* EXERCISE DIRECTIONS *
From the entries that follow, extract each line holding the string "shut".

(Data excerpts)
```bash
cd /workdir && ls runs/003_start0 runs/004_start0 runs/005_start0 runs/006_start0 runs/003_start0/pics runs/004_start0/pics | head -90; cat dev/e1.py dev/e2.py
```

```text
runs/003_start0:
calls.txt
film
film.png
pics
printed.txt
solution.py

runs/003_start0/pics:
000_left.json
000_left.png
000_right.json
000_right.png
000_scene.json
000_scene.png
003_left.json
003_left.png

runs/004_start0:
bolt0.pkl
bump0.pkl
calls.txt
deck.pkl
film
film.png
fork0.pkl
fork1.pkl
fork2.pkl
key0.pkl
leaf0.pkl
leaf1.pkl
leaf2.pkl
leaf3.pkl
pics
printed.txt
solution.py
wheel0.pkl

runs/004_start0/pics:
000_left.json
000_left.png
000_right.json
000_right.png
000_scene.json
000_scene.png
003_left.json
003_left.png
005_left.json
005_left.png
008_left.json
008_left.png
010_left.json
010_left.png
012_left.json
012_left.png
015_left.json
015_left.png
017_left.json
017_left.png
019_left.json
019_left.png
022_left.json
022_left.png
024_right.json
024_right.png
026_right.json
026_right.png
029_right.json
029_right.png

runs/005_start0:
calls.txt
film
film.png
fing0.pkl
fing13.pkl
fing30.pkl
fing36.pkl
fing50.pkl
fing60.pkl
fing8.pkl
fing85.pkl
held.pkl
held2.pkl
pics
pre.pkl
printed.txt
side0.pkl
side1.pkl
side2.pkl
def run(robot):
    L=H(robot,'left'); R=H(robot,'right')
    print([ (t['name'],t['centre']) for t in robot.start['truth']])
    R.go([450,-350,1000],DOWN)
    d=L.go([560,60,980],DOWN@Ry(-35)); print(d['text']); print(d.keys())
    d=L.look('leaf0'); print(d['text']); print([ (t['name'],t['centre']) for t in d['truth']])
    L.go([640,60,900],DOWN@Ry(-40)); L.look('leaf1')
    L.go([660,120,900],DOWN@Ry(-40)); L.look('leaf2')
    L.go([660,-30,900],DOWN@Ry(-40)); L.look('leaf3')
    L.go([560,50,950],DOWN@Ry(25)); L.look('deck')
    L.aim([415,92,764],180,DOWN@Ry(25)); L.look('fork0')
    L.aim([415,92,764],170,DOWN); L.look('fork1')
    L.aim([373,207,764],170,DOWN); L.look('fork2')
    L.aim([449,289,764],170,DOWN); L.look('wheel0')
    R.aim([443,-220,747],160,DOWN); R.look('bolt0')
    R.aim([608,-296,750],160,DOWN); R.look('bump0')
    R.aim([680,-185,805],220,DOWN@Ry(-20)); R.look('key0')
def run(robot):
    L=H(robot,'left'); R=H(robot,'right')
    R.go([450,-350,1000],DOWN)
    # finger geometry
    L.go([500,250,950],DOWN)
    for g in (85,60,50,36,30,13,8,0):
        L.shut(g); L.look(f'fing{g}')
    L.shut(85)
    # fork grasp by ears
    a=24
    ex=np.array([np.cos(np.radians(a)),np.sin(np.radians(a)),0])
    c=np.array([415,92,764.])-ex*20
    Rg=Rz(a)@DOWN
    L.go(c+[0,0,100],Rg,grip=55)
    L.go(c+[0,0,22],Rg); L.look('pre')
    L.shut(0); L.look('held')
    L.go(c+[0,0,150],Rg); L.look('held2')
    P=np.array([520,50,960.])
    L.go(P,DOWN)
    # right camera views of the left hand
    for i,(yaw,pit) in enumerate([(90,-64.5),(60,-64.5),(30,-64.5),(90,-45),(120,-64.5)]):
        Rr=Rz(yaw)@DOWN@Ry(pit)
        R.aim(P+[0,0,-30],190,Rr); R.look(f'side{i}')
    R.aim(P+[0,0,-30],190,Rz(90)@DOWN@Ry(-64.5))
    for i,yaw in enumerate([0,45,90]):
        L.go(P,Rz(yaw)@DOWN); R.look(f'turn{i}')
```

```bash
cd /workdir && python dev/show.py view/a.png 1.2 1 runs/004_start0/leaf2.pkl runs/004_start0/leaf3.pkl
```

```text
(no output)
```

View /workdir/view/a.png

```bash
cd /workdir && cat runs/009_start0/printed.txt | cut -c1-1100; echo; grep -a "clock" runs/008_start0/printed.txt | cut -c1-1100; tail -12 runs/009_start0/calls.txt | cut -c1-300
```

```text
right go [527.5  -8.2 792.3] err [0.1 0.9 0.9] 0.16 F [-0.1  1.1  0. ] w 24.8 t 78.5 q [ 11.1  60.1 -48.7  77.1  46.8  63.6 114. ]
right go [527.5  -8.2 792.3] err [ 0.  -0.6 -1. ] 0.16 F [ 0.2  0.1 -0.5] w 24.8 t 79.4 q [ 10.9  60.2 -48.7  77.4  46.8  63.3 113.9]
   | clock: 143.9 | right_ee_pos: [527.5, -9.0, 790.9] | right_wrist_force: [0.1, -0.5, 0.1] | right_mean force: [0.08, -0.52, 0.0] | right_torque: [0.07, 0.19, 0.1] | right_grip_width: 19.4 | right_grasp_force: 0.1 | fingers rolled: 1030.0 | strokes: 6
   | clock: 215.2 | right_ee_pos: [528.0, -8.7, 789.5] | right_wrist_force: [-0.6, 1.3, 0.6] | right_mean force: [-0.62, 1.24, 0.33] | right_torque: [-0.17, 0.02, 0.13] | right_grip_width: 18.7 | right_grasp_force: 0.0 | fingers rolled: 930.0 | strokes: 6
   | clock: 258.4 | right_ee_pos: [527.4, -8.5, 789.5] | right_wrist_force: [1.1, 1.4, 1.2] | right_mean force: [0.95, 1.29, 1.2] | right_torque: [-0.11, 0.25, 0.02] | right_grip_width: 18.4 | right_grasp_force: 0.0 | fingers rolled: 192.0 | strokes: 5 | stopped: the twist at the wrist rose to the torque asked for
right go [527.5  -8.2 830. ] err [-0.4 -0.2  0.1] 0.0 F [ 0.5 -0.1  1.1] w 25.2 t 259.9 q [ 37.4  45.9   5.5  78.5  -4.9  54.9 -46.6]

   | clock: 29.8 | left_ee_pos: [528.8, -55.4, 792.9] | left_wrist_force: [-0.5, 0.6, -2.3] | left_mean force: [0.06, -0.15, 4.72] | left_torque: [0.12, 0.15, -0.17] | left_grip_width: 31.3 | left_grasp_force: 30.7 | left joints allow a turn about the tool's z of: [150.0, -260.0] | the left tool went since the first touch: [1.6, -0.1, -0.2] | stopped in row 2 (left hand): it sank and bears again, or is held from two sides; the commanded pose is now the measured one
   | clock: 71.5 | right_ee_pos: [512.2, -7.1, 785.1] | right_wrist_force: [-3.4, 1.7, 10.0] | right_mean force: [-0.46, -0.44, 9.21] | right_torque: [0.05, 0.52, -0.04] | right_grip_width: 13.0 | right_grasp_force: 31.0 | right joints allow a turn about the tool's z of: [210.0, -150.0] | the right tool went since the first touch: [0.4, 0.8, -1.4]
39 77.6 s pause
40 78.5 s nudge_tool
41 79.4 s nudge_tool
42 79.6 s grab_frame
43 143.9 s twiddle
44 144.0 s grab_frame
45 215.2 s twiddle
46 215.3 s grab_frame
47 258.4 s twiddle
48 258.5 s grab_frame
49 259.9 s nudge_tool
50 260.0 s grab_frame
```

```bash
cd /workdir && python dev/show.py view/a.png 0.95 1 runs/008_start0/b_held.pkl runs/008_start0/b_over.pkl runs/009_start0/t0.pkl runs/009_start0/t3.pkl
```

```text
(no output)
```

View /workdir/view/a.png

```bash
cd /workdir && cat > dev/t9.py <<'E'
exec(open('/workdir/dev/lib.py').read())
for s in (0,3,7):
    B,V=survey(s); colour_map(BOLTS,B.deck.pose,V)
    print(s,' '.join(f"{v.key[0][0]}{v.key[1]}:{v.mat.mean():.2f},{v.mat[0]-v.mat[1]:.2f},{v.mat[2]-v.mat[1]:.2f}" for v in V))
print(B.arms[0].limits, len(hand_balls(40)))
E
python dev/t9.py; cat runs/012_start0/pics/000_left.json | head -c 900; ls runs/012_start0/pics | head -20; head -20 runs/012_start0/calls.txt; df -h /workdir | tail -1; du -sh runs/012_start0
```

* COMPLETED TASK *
        L.shut(g); L.look(f'fing{g}')
    L.shut(85)
    L.shut(0); L.look('held')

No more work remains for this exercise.